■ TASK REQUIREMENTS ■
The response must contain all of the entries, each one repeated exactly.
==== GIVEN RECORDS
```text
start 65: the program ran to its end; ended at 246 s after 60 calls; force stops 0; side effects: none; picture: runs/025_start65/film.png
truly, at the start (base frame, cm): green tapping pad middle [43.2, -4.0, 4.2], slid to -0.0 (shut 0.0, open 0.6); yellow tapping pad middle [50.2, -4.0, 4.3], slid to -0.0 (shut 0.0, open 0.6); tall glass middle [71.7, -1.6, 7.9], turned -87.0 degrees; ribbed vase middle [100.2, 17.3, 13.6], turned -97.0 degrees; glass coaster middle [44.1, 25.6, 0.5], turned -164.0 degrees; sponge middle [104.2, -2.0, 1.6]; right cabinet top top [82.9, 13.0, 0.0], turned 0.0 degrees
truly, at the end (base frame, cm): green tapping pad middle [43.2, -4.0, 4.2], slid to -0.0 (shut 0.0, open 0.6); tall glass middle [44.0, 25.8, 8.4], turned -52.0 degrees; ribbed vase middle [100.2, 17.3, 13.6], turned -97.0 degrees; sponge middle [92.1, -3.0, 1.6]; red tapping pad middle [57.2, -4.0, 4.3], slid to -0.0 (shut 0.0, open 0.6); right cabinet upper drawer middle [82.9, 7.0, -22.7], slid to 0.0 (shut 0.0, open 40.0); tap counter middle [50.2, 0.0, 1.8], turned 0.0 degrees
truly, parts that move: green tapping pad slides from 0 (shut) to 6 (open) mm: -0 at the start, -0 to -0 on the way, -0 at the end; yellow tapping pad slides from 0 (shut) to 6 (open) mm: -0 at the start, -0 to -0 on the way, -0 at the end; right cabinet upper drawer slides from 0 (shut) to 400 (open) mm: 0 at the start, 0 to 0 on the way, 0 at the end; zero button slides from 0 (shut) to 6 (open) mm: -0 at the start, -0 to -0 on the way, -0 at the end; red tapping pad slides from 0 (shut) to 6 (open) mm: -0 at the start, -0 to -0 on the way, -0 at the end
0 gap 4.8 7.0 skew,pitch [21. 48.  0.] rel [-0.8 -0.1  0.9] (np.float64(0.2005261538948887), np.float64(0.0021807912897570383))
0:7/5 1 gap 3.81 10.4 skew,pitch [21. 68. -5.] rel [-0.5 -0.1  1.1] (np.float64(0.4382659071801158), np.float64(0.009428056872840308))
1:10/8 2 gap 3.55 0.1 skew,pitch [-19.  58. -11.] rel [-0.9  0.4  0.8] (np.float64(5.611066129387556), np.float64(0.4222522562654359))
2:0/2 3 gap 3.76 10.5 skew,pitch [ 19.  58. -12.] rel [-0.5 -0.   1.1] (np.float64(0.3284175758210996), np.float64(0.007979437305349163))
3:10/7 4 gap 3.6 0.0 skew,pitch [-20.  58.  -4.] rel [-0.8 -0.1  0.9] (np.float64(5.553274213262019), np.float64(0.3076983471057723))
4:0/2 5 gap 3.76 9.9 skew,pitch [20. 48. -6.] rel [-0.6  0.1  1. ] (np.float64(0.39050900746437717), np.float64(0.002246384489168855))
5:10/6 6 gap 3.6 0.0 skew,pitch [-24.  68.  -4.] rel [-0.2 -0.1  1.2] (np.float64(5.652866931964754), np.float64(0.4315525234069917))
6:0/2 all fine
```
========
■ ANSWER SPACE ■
```text
start 65: the program ran to its end; ended at 246 s after 60 calls; force stops 0; side effects: none; picture: runs/025_start65/film.png
truly, at the start (base frame, cm): green tapping pad middle [43.2, -4.0, 4.2], slid to -0.0 (shut 0.0, open 0.6); yellow tapping pad middle [50.2, -4.0, 4.3], slid to -0.0 (shut 0.0, open 0.6); tall glass middle [71.7, -1.6, 7.9], turned -87.0 degrees; ribbed vase middle [100.2, 17.3, 13.6], turned -97.0 degrees; glass coaster middle [44.1, 25.6, 0.5], turned -164.0 degrees; sponge middle [104.2, -2.0, 1.6]; right cabinet top top [82.9, 13.0, 0.0], turned 0.0 degrees
truly, at the end (base frame, cm): green tapping pad middle [43.2, -4.0, 4.2], slid to -0.0 (shut 0.0, open 0.6); tall glass middle [44.0, 25.8, 8.4], turned -52.0 degrees; ribbed vase middle [100.2, 17.3, 13.6], turned -97.0 degrees; sponge middle [92.1, -3.0, 1.6]; red tapping pad middle [57.2, -4.0, 4.3], slid to -0.0 (shut 0.0, open 0.6); right cabinet upper drawer middle [82.9, 7.0, -22.7], slid to 0.0 (shut 0.0, open 40.0); tap counter middle [50.2, 0.0, 1.8], turned 0.0 degrees
truly, parts that move: green tapping pad slides from 0 (shut) to 6 (open) mm: -0 at the start, -0 to -0 on the way, -0 at the end; yellow tapping pad slides from 0 (shut) to 6 (open) mm: -0 at the start, -0 to -0 on the way, -0 at the end; right cabinet upper drawer slides from 0 (shut) to 400 (open) mm: 0 at the start, 0 to 0 on the way, 0 at the end; zero button slides from 0 (shut) to 6 (open) mm: -0 at the start, -0 to -0 on the way, -0 at the end; red tapping pad slides from 0 (shut) to 6 (open) mm: -0 at the start, -0 to -0 on the way, -0 at the end
0 gap 4.8 7.0 skew,pitch [21. 48.  0.] rel [-0.8 -0.1  0.9] (np.float64(0.2005261538948887), np.float64(0.0021807912897570383))
0:7/5 1 gap 3.81 10.4 skew,pitch [21. 68. -5.] rel [-0.5 -0.1  1.1] (np.float64(0.4382659071801158), np.float64(0.009428056872840308))
1:10/8 2 gap 3.55 0.1 skew,pitch [-19.  58. -11.] rel [-0.9  0.4  0.8] (np.float64(5.611066129387556), np.float64(0.4222522562654359))
2:0/2 3 gap 3.76 10.5 skew,pitch [ 19.  58. -12.] rel [-0.5 -0.   1.1] (np.float64(0.3284175758210996), np.float64(0.007979437305349163))
3:10/7 4 gap 3.6 0.0 skew,pitch [-20.  58.  -4.] rel [-0.8 -0.1  0.9] (np.float64(5.553274213262019), np.float64(0.3076983471057723))
4:0/2 5 gap 3.76 9.9 skew,pitch [20. 48. -6.] rel [-0.6  0.1  1. ] (np.float64(0.39050900746437717), np.float64(0.002246384489168855))
5:10/6 6 gap 3.6 0.0 skew,pitch [-24.  68.  -4.] rel [-0.2 -0.1  1.2] (np.float64(5.652866931964754), np.float64(0.4315525234069917))
6:0/2 all fine
```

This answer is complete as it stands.